“Atheism and communism always seem to go hand in hand,” begins a letter to the editor I recently found through a Google alert. And though the fear of communism has died down since the crumbling of the Soviet Union, the prejudice that this writer was parroting has affected our politics for decades.
In the Cold War, when anti-communist fear and paranoia were rampant, we sought to differentiate ourselves from the enemy in every way possible. It was this fear that spurred the U.S. government to stamp religious slogans on our money and our national oaths, in an attempt to set us apart from “godless communists”. The ultimate result was that the things which we thought made us unique became linked together in our minds: right-wing politics, Christianity, and red-blooded American capitalism. The effects of that linkage are still visible today, with bizarre consequences like avowedly Christian organizations who make it a major part of their mission to slash social welfare programs and give tax cuts to the rich. Conversely, even after all this time, outspoken atheists are still smeared with guilt by association, regardless of whether or not we have any association with or sympathy for the fallen communist regimes.
But the merger of Christianity with predatory capitalism was not always the case. In fact, the first Christians believed something very different, as we see from a little-known Bible verse.
In the Book of Acts, chapter 2, verses 44 to 45, we hear a bit about how the first Christians lived following the departure of Jesus:
“And all that believed were together, and had all things common; and sold their possessions and goods, and parted them to all men, as every man had need.”
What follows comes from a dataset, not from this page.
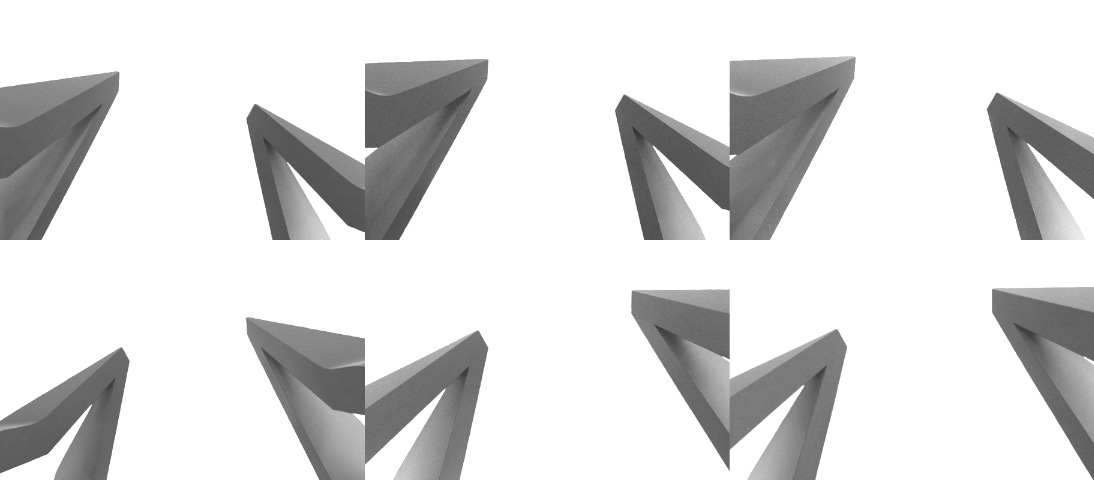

This is communism in a nutshell – common ownership, no private property, redistribution of resources based only on need. The first Christians were communists.
This verse probably wasn’t heard from the pulpits too often during the McCarthy era. Indeed, most of the Bible’s clear teachings about social welfare (another one is Deuteronomy 15:7-8, which commands believers to give the poor whatever they need) have been ignored by the Christian right, which embraces social Darwinism in the policy arena even as they denounce Darwin’s theory of evolution.
Some Christians did recognize this – C.S. Lewis, for example, says that the ideal Christian society would in many ways be leftist, and there are plenty of liberal churches that emphasize social justice. But even today, hardly any advocate the socialist, communist ideal that is plainly envisioned by the Bible itself.